Le sujet est si immense que l’exposition a quelque peine à le contenir en quatre-vingts peintures et une cinquantaine de dessins. Mais à défaut d’une structuration nette par thèmes, par lieux, par écoles ou par périodes, elle multiplie les commentaires ponctuels éclairants. Et surtout, elle donne l’occasion de confronter de multiples façons de considérer les paysages bretons à partir d’œuvres exceptionnellement réunies à Quimper. En particulier l’extraordinaire Port de Brest de William Turner (v. 1827) qui légitime le titre de l’exposition, bien qu’on hésite à le qualifier de « paysage » tant il s’éloigne d’une représentation de la nature.

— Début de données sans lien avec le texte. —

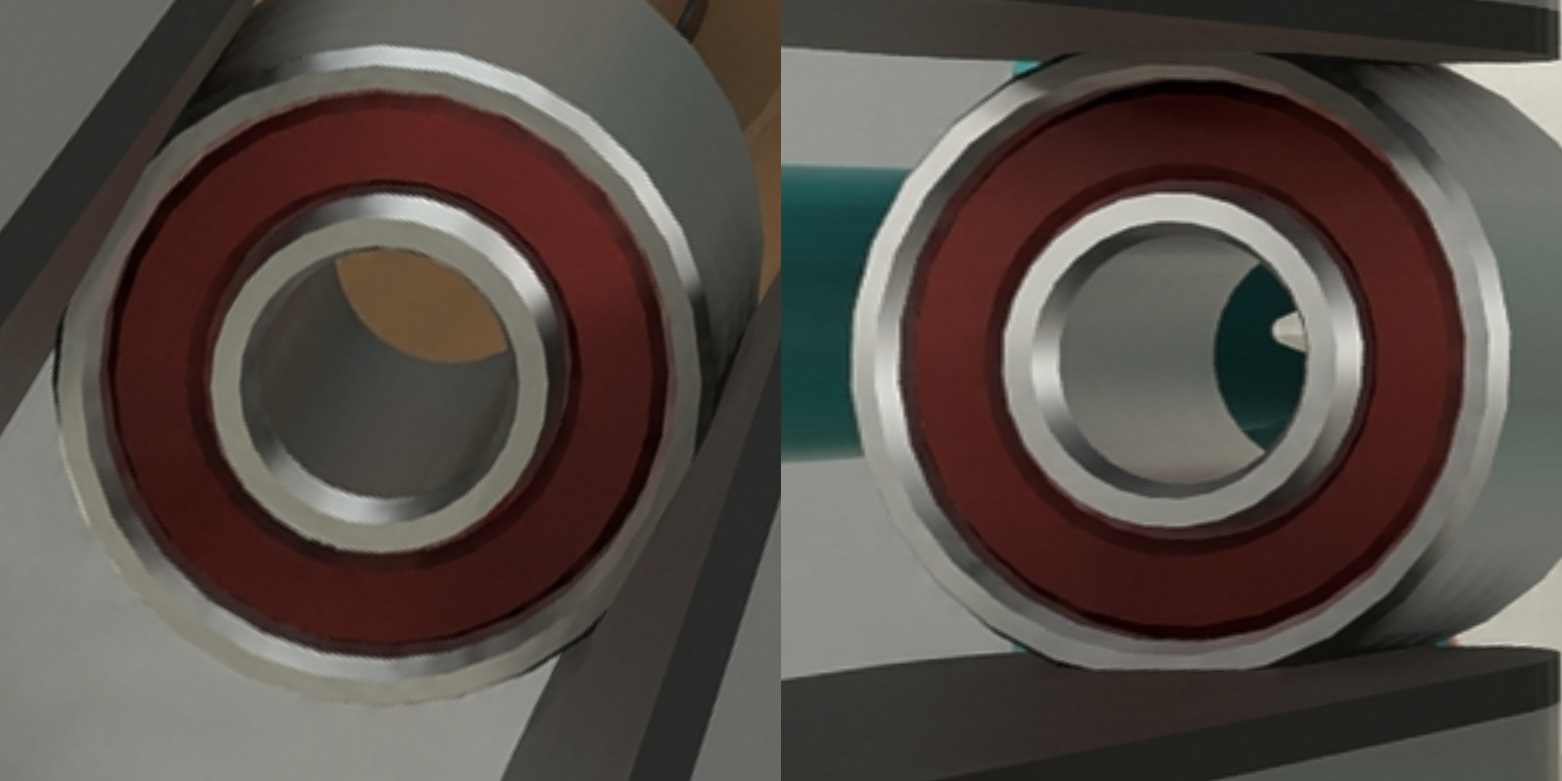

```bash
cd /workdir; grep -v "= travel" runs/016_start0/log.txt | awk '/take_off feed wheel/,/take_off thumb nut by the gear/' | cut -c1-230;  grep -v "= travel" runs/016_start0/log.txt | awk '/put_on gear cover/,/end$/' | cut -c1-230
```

Il paraît que la Tate Gallery de Londres s’est fait beaucoup prier pour prêter cette œuvre majeure restée inconnue jusqu’en 1944, car le marchand de Turner l’avait jugée invendable.
Parmi les autres rencontres remarquables de l’exposition figurent une belle série d’œuvres d’Eugène Boudin, grand familier de la Bretagne (il avait épousé une Hanvécoise), dont certaines assez déroutantes, « à la limite de l’abstraction » assure le musée, et un curieux tandem de Maximilien Luce, La pointe du Toulinguet dont la version pointilliste venue du musée du Petit-Palais de Genève est épaulée par une étude habilement acquise par le musée de Quimper.
À noter : Le musée des beaux-arts de Quimper ouvrira bientôt un nouveau site web. On pourra y découvrir en ligne des centaines d’œuvres de ses collections.